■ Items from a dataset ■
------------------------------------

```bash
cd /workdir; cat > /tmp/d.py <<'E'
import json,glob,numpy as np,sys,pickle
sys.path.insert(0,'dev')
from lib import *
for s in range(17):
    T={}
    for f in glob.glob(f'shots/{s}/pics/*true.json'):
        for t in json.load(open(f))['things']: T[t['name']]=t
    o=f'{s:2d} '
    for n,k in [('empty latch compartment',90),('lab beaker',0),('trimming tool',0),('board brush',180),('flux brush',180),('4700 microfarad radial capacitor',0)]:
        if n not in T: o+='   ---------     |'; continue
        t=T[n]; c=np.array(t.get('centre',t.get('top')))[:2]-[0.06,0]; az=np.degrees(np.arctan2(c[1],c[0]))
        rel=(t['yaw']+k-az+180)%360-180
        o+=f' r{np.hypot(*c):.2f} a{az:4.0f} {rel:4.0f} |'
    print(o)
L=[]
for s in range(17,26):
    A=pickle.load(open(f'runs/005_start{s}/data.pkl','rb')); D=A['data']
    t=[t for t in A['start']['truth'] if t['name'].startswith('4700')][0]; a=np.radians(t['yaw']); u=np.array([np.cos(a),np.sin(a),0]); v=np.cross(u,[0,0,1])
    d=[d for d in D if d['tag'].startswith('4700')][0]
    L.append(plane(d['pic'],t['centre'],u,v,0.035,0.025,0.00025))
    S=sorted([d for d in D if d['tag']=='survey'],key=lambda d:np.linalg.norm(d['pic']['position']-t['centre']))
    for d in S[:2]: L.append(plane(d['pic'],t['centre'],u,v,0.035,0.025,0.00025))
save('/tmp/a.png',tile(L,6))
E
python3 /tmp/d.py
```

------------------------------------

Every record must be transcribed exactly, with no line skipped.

```bash
cd /workdir; cat > /tmp/d.py <<'E'
import json,glob,numpy as np,sys,pickle
sys.path.insert(0,'dev')
from lib import *
for s in range(17):
    T={}
    for f in glob.glob(f'shots/{s}/pics/*true.json'):
        for t in json.load(open(f))['things']: T[t['name']]=t
    o=f'{s:2d} '
    for n,k in [('empty latch compartment',90),('lab beaker',0),('trimming tool',0),('board brush',180),('flux brush',180),('4700 microfarad radial capacitor',0)]:
        if n not in T: o+='   ---------     |'; continue
        t=T[n]; c=np.array(t.get('centre',t.get('top')))[:2]-[0.06,0]; az=np.degrees(np.arctan2(c[1],c[0]))
        rel=(t['yaw']+k-az+180)%360-180
        o+=f' r{np.hypot(*c):.2f} a{az:4.0f} {rel:4.0f} |'
    print(o)
L=[]
for s in range(17,26):
    A=pickle.load(open(f'runs/005_start{s}/data.pkl','rb')); D=A['data']
    t=[t for t in A['start']['truth'] if t['name'].startswith('4700')][0]; a=np.radians(t['yaw']); u=np.array([np.cos(a),np.sin(a),0]); v=np.cross(u,[0,0,1])
    d=[d for d in D if d['tag'].startswith('4700')][0]
    L.append(plane(d['pic'],t['centre'],u,v,0.035,0.025,0.00025))
    S=sorted([d for d in D if d['tag']=='survey'],key=lambda d:np.linalg.norm(d['pic']['position']-t['centre']))
    for d in S[:2]: L.append(plane(d['pic'],t['centre'],u,v,0.035,0.025,0.00025))
save('/tmp/a.png',tile(L,6))
E
python3 /tmp/d.py
```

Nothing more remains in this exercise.